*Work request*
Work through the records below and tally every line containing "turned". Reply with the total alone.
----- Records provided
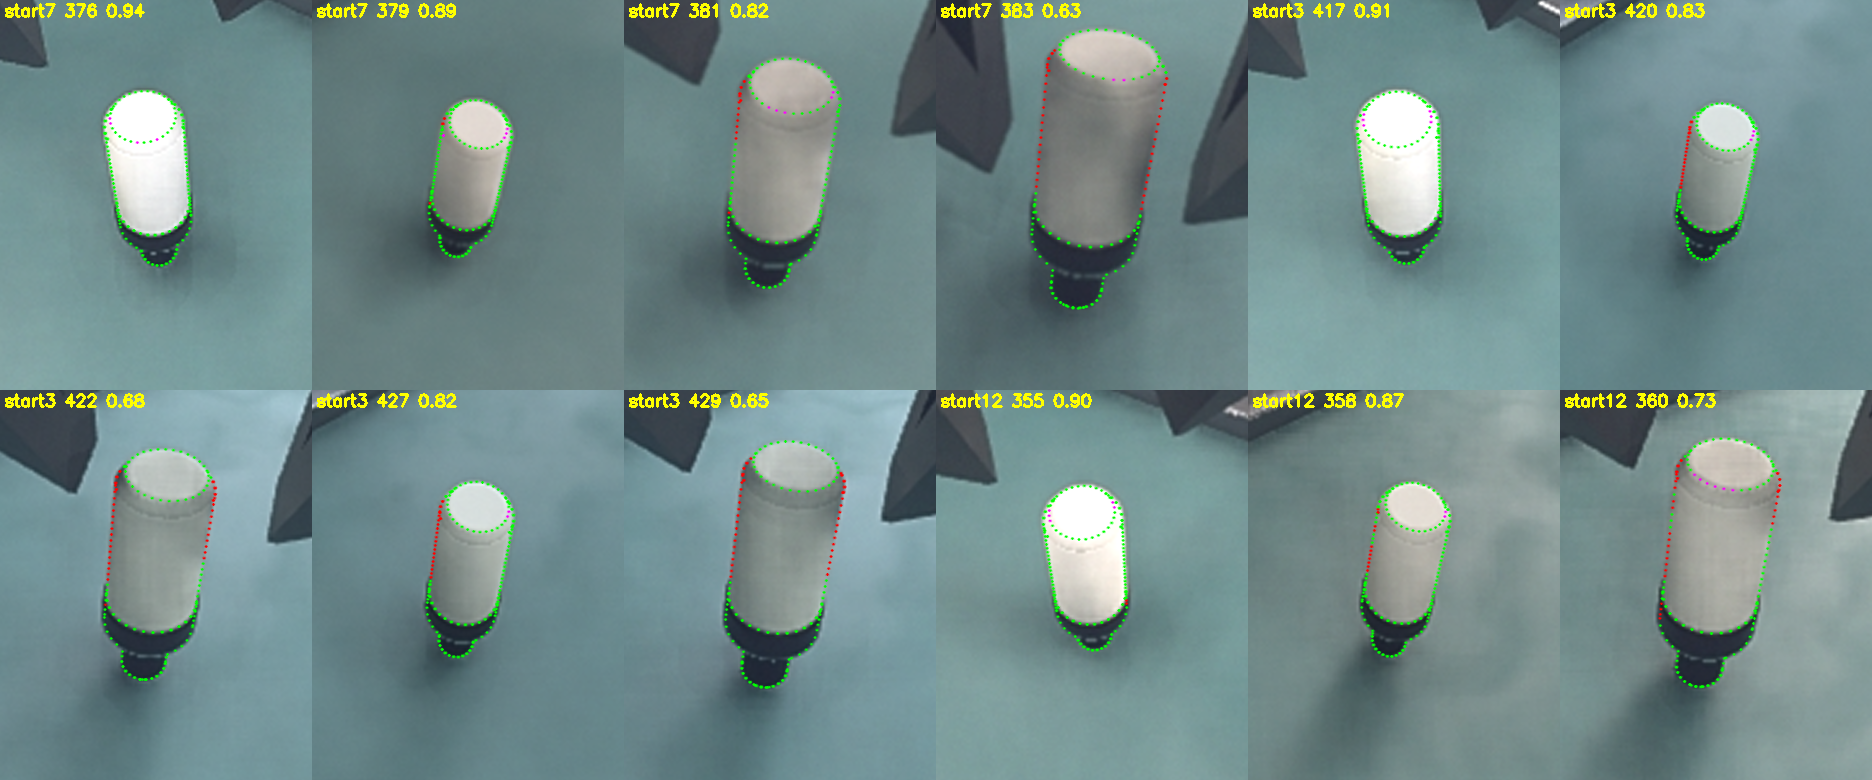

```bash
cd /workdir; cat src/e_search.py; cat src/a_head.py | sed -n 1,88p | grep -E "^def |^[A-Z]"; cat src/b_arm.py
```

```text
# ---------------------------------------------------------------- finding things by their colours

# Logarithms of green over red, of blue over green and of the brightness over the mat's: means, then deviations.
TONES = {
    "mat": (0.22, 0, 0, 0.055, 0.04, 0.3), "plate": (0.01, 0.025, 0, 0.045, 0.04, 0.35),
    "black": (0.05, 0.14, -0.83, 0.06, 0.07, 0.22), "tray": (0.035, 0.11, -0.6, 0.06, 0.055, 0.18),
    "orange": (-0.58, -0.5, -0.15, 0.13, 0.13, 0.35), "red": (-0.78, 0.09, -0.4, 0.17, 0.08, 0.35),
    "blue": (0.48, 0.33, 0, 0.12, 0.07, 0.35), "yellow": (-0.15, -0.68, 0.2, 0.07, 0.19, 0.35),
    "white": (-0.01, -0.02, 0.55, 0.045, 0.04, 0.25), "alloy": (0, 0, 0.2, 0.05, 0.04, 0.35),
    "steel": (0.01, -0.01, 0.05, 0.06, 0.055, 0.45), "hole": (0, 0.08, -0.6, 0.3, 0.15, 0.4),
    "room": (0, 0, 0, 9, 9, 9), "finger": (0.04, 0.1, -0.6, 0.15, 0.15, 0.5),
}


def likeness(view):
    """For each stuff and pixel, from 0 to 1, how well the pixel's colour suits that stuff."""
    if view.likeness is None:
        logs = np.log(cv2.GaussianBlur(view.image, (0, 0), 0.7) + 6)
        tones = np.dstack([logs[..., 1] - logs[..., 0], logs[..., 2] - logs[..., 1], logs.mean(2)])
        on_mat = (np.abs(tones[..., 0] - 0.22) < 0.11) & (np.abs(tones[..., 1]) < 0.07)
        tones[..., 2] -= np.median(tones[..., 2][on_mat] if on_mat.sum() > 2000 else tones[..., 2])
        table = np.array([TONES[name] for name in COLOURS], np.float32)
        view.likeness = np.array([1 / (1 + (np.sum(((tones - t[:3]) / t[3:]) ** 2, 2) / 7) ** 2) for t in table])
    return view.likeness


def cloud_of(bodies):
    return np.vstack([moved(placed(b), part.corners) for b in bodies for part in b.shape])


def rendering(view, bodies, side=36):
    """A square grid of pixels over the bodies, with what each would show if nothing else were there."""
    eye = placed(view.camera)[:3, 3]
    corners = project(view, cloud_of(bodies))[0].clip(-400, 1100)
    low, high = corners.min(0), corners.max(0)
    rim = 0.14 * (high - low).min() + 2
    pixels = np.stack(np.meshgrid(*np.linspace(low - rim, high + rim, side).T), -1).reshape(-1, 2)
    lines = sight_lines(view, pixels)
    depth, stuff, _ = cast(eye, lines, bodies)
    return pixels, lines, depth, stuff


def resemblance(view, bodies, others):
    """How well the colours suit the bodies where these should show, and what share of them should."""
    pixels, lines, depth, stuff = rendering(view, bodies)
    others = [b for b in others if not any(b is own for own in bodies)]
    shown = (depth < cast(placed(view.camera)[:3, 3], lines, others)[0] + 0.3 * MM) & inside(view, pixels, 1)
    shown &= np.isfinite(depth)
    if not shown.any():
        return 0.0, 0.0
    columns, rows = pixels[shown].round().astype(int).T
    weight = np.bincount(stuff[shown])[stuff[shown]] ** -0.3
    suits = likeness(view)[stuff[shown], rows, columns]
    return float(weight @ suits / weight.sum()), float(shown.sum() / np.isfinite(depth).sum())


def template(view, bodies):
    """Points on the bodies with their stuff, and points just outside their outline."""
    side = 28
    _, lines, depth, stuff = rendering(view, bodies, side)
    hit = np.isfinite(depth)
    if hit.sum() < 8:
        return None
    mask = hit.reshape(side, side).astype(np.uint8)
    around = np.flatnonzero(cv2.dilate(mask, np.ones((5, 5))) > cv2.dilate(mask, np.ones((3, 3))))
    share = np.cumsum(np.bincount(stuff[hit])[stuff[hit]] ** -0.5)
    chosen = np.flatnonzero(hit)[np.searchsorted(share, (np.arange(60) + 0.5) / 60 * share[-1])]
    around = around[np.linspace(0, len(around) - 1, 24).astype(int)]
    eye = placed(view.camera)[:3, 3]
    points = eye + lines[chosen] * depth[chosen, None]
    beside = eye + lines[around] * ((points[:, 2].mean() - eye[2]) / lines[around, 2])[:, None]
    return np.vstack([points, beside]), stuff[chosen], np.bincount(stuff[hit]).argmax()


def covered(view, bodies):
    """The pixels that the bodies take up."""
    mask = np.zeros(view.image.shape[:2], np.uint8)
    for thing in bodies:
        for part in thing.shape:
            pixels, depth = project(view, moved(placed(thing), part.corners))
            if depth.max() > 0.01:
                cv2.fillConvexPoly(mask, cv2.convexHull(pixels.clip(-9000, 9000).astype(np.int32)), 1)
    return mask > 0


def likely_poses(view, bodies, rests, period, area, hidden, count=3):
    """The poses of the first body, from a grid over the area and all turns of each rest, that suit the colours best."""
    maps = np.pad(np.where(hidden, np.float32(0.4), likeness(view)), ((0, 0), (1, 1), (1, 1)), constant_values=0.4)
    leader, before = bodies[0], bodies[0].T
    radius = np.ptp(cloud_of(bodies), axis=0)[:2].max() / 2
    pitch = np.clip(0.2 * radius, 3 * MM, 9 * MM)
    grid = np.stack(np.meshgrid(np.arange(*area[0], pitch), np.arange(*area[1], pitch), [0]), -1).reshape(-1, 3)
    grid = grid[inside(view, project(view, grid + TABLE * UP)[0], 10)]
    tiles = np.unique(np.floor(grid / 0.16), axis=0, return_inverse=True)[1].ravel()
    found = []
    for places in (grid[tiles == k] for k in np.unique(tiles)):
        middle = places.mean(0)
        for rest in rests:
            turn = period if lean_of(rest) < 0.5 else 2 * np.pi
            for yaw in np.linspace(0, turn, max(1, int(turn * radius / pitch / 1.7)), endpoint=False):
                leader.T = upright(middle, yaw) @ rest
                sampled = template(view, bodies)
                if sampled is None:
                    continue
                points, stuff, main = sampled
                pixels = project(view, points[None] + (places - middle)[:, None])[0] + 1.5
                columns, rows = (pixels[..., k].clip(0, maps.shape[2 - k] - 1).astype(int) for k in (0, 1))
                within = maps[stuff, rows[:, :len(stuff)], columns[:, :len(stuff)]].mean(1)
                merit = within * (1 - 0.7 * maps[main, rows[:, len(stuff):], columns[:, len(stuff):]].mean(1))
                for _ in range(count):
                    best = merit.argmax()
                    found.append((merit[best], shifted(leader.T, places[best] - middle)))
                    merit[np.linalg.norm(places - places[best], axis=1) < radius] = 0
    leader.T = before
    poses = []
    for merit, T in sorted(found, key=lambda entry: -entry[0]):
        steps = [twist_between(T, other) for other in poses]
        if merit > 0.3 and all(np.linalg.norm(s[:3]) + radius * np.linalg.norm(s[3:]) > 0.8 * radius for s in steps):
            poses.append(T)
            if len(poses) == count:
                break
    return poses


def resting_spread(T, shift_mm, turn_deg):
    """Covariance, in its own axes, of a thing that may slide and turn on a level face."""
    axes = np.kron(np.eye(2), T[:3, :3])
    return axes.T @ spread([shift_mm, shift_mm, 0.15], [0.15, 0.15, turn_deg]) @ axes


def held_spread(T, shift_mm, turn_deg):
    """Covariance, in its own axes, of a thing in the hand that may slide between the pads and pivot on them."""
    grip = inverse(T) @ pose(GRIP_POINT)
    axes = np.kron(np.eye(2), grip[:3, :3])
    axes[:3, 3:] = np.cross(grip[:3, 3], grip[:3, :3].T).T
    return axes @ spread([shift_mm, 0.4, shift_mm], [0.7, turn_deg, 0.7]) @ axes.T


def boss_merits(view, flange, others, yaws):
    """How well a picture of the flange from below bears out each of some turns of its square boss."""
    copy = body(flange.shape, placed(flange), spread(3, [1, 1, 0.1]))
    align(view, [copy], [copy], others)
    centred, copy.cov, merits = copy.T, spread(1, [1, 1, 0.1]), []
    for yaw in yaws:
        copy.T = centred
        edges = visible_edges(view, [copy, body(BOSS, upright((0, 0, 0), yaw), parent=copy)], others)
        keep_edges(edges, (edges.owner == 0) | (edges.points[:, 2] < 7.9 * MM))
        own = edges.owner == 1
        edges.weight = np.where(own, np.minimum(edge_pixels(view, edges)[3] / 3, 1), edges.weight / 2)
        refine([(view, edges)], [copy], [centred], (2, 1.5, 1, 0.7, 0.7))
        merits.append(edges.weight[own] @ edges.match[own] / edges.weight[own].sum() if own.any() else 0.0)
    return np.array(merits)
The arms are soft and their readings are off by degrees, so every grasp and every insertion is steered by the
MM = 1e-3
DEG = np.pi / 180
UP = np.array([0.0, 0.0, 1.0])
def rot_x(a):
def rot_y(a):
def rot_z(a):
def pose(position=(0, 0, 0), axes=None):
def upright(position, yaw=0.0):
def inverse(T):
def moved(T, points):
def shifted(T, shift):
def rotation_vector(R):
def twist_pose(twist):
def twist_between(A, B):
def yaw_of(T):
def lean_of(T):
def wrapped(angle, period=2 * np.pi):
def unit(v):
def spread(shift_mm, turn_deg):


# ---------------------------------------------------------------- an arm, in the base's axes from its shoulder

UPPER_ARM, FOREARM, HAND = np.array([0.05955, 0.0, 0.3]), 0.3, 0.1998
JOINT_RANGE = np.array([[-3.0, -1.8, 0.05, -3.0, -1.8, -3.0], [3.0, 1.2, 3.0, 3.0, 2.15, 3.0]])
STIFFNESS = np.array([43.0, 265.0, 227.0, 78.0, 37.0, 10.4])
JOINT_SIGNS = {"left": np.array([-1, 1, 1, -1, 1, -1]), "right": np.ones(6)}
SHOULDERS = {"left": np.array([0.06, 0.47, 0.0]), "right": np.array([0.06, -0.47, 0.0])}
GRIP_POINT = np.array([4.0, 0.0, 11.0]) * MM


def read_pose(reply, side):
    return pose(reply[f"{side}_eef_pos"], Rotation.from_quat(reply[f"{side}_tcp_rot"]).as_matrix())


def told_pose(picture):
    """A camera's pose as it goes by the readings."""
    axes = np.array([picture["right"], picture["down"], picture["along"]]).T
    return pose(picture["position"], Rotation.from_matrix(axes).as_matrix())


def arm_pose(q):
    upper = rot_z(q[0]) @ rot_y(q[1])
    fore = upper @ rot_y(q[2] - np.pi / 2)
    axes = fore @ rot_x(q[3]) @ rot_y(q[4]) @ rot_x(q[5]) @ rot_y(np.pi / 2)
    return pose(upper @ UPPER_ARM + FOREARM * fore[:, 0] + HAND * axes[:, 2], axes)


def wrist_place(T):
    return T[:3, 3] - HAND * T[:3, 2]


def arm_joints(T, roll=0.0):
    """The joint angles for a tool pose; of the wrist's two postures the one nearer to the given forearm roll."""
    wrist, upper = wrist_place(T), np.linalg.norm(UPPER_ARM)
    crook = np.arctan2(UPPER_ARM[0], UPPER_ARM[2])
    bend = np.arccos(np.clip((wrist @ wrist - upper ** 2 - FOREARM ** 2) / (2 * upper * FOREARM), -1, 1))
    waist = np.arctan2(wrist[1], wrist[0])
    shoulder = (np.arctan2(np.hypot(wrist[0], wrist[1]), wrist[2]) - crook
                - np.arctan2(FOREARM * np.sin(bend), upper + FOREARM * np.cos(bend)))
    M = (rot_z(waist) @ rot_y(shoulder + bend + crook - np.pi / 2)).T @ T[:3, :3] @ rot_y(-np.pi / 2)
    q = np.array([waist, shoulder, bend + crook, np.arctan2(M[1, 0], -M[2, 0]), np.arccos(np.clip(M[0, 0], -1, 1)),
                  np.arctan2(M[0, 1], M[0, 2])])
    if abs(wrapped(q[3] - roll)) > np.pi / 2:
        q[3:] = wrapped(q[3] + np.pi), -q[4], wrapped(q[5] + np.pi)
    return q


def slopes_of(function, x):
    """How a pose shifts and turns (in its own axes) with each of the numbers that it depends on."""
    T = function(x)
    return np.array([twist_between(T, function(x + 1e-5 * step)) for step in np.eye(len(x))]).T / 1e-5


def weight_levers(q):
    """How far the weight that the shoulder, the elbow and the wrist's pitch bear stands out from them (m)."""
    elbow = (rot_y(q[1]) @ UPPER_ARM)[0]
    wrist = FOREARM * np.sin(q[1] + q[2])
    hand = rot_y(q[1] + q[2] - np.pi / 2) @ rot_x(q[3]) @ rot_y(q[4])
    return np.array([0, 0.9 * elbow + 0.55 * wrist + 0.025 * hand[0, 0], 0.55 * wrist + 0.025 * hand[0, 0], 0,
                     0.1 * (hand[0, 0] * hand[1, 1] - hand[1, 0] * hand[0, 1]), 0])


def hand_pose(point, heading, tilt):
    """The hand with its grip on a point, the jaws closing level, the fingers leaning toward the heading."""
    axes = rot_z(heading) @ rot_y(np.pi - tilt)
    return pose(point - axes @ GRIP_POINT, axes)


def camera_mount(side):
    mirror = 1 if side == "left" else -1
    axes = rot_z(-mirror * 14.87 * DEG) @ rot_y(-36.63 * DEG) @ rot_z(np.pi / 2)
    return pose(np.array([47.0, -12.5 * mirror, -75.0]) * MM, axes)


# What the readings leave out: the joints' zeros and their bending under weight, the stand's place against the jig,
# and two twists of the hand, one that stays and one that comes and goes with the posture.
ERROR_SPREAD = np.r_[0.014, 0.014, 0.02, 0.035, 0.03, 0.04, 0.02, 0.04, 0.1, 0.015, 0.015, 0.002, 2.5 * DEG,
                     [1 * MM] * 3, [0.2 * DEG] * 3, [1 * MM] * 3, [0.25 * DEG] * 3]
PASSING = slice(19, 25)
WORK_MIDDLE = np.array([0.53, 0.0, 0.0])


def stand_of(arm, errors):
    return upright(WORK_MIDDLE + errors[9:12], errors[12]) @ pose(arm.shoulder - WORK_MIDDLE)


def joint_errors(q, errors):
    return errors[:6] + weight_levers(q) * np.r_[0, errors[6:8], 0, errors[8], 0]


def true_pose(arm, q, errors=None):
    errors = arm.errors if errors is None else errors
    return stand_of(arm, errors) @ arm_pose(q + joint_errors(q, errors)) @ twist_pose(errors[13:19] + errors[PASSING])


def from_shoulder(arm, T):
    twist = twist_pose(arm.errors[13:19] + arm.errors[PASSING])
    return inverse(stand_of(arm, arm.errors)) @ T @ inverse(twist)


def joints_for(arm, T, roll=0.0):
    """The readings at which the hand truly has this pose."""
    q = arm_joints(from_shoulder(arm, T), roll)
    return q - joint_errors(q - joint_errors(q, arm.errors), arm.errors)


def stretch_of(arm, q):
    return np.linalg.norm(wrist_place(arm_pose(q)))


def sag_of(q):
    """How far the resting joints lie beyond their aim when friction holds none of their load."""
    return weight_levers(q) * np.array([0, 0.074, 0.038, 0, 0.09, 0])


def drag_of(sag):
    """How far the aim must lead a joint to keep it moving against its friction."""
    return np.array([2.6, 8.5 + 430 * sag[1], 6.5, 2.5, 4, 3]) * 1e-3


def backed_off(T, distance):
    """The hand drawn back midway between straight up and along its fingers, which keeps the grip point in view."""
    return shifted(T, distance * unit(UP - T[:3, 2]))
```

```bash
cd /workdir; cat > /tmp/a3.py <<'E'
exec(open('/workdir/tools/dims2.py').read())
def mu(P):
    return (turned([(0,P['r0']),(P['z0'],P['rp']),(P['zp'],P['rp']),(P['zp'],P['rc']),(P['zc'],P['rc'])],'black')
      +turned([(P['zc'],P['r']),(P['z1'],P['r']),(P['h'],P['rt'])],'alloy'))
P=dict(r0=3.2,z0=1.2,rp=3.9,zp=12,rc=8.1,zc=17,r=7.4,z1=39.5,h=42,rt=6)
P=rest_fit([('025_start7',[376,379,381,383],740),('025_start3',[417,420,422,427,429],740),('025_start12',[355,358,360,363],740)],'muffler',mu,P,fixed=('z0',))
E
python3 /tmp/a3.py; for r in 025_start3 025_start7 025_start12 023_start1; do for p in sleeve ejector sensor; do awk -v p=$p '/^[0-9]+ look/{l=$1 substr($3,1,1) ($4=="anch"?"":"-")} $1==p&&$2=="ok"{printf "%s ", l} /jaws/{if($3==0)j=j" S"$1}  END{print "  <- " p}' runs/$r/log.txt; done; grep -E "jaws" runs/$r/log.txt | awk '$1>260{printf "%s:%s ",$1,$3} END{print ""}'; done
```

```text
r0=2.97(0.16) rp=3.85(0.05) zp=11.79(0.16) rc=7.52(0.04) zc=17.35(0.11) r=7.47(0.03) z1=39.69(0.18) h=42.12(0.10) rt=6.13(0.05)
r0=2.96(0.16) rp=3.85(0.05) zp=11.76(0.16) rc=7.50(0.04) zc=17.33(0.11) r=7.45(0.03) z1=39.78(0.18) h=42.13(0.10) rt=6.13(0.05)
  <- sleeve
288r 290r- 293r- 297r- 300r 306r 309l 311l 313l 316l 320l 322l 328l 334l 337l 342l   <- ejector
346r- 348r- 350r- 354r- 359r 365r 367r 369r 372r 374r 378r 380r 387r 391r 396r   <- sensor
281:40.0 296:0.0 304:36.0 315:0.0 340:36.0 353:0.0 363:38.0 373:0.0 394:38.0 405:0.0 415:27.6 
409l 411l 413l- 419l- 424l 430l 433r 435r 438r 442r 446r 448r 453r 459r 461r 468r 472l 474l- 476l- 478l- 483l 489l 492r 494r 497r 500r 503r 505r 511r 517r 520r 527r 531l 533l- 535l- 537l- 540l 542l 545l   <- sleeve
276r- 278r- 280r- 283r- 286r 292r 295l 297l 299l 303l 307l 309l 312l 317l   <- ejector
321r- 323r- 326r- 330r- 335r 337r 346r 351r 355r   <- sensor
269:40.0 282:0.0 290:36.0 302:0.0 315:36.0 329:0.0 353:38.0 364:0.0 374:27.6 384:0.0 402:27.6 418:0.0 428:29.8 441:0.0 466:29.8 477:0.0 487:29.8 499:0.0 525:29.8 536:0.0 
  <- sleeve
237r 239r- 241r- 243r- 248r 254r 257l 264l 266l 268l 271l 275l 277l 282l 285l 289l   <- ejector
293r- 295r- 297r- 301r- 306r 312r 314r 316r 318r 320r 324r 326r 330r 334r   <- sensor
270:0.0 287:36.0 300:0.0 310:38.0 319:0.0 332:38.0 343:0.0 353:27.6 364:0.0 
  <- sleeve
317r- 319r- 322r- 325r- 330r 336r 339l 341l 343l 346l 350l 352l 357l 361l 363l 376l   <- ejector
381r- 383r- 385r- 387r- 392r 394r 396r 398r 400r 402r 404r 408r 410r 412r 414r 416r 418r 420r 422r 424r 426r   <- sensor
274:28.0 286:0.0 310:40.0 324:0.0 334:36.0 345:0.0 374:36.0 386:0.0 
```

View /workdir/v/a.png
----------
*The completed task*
2